Thursday, September 17, 2009

A Tale of Two Tyrants

Stanley Kubrick and Oliver Stone present two distinct pictures of the American military tyrant who, they would seem to argue, is to be blamed for some of the messier aspects of America’s involvement in the Vietnam War. In Full Metal Jacket, Gunner Sergeant Hartman is a cold, calculating human cog in a well-oiled war machine- perhaps even a philosopher, in his personal life. In Platoon, we encounter Staff Sergeant Barnes, who is a primal, bloodthirsty animal.

In the opening scene of Full Metal Jacket (following the credits), the audience is given an inside view of GySgt Hartman, as he cordially welcomes a platoon of new recruits into the United States Marine Corps. This scene takes place in a barracks bay at the Parris Island recruit training depot. The camera follows GySgt Hartman from a slight distance as he strolls around the perimeter of the bay in an erect posture, one arm folded rigidly behind his back. None of the fluorescent ceiling lights are turned on at this time; daylight pours in through windows behind the bunks to expose the clean, perfectly ordered interior of the bay, in which even the ceilings appear to have been freshly shined. Hartman chirps his (hilarious,) obscenity-laden poetry with unwavering clarity, like a machine; his fastidiously arranged exterior loses none of its composition even when he punches one recruit and strangles another (seriously injuring neither). In this sterile world of ninety degree angles and perfectly-recited peroration in which Kubrick depicts his tyrant, ideas dominate. Everything in the room represents the manifestation of a clear, purposeful idea. Hartman forces his ideas of what a Marine should be upon a room full of young men whose lives may have been, until recently, as diverse as their pre-training hairstyles. We are never even the slightest hint as to what Gunnery Sergeant Hartman’s “real self” might be like- he is merely a walking projection of such ideas as blind force, surrender of personality and critical thought in service of the greater good, and a black and white/win or lose approach to conflict. And though Hartman is killed stateside, the graduates of his last platoon carry his ideas with them to Vietnam.

In Platoon, we get our closest look at Oliver Stone's tyrant, an infantry platoon sergeant on the line named Staff Sergeant Barnes, in the scene in which he confronts a group of his soldiers as they are smoking pot and weaving idle plots to kill him, shortly after Barnes has murdered one of his squad leaders, Sergeant Elias. In this scene, SSG Barnes presents a very different picture from that of Gunnery Sergeant Hartman on Parris Island. After hearing Barnes smugly ask his soldiers if they are “talking ‘bout killing,” we see Barnes, slumped casually against sand bags, in the partially lit entrance of the dank, cluttered bunker in which the plotting soldiers are assembled.

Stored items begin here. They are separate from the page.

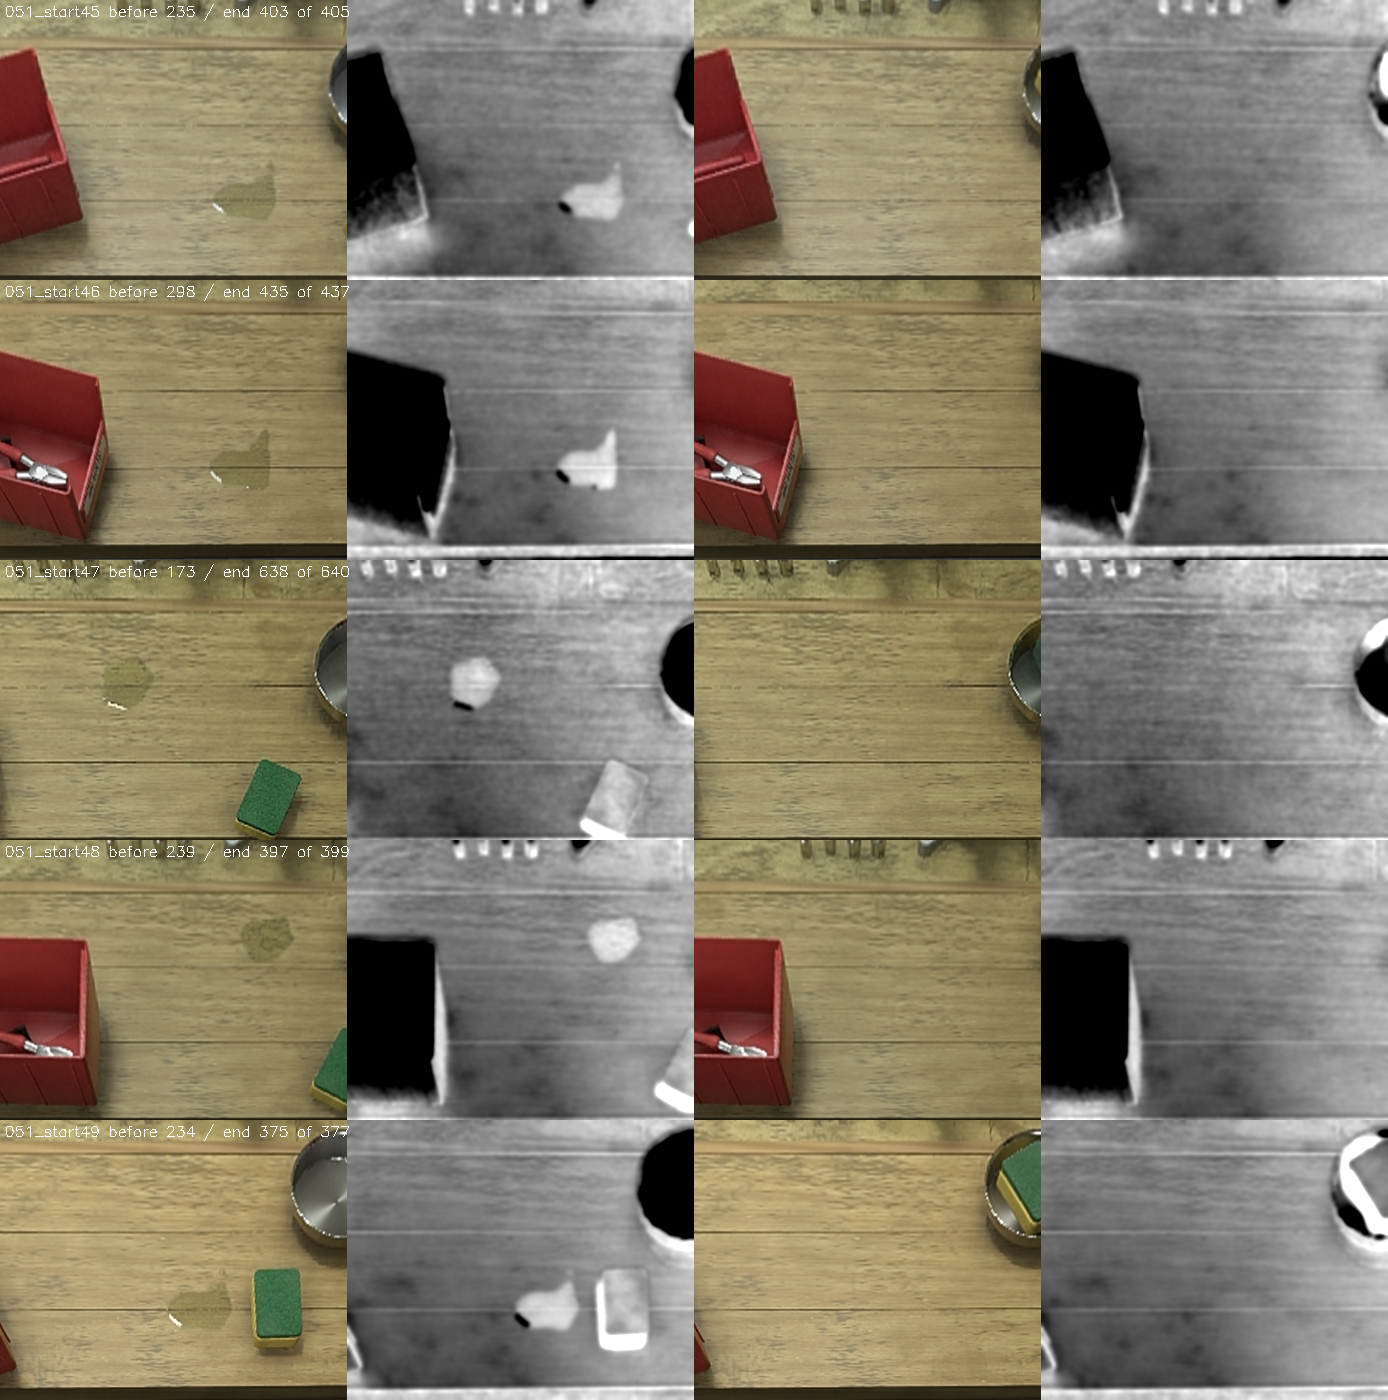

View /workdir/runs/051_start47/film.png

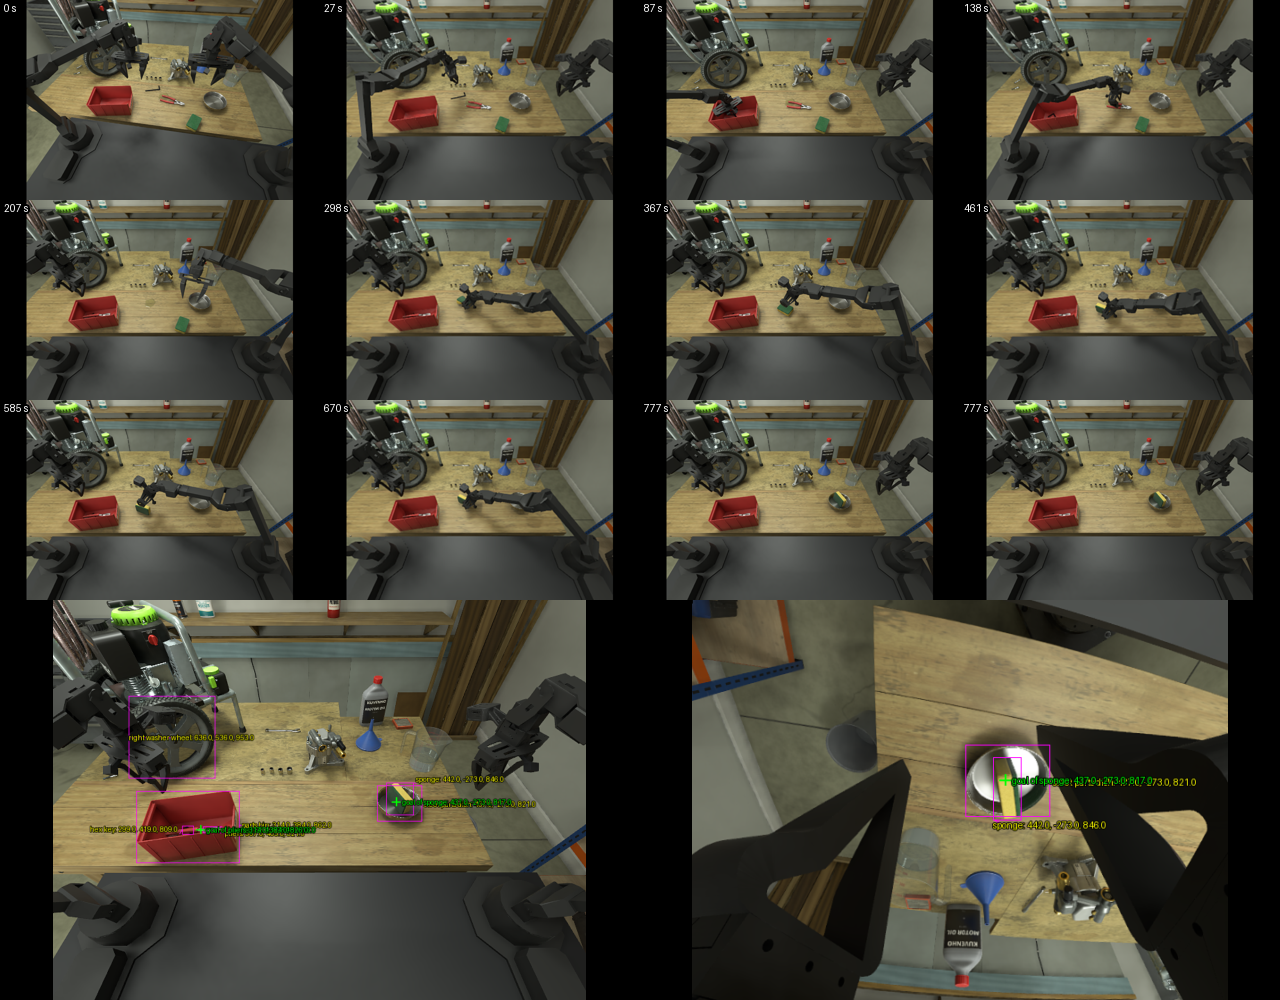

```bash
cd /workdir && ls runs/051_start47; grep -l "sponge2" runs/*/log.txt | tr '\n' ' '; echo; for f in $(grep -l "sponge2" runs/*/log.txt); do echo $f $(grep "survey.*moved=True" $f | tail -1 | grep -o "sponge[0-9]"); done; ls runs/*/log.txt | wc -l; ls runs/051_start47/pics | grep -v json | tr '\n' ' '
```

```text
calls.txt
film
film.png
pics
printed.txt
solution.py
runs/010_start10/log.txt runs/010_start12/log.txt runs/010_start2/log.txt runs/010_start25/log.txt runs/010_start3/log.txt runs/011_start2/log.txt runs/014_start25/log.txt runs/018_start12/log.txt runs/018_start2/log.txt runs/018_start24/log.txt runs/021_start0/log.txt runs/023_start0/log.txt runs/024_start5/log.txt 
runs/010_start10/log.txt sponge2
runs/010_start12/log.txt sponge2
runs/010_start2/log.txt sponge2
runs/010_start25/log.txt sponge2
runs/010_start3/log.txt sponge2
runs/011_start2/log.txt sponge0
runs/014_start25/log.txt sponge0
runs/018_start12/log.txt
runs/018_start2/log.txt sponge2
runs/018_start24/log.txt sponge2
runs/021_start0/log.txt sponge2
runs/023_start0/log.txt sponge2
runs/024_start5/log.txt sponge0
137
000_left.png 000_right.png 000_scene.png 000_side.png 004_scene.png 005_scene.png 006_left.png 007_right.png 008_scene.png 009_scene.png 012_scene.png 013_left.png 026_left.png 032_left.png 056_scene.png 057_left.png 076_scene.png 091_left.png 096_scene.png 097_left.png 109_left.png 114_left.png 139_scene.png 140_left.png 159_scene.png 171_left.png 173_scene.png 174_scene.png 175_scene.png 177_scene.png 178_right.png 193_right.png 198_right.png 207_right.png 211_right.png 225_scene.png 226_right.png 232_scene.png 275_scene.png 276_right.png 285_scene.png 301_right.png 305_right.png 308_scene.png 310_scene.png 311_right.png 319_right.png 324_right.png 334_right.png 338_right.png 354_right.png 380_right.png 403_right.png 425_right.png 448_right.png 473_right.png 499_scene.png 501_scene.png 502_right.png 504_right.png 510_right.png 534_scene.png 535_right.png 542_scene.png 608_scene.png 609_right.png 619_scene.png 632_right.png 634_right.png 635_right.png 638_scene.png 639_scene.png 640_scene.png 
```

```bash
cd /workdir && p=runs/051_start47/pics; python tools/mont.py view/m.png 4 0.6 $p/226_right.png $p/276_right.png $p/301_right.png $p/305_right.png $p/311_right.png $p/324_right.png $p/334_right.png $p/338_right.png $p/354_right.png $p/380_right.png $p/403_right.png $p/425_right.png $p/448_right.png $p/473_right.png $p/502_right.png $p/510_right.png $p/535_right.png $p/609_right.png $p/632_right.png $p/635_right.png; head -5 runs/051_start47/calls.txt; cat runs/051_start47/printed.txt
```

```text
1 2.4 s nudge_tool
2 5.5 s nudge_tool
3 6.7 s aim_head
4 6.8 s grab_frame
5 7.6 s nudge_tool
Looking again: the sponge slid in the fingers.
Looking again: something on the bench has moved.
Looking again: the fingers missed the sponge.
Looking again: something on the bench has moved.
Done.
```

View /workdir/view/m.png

A load-bearing equipment vest adorns his otherwise naked chest; he exhales cigarette smoke with a hiss before taking a sip from the fifth of J.D. he is packing- half of which never makes it into his mouth. Barnes does not demand to know the identity of the “slimy little communist shit twinkle-toed cocksucker down here, who just signed his own death warrant.” He makes no attempt to quickly and decisively restore order to the situation; for that matter, his own appearance is every bit as disordered as that of his stoner soldiers. Rather, he seems almost entertained to hear his subordinates talking about murdering him. Ultimately, the brute force of Barnes’ will wins out over the frustrated angst of the junior enlisted soldiers. However, it is not the idea of force, as a necessary element within the inherently violent construct of military engagements (etc), which he asserts upon the group, but the messy, gray-area-permeated “reality” (…Pynchon shout-out there) of his own force.

Hartman robs poor, innocent young men of their individual identities; and in the place previously occupied by their personalities, he implants his own ideas of heartlessness, thoughtless obedience, and team spirit on steroids. His very existence seems to echo the mantra of such Vietnam-era generals as Westmoreland and Lemay: with enough bombs in the air and boots on the ground, the American military can resolve any violent situation. Barnes does not bother much with ideas. Like a seething tiger, he stalks the jungles and villages of Vietnam, devouring anyone who gets in his way- civilian or combatant, friend or foe. Stone would like to inform us that it is Staff Sergeant Barnes whom we should thank for the massacre at My Lai and for the less-than-rare incidents of "fragging" later in the war.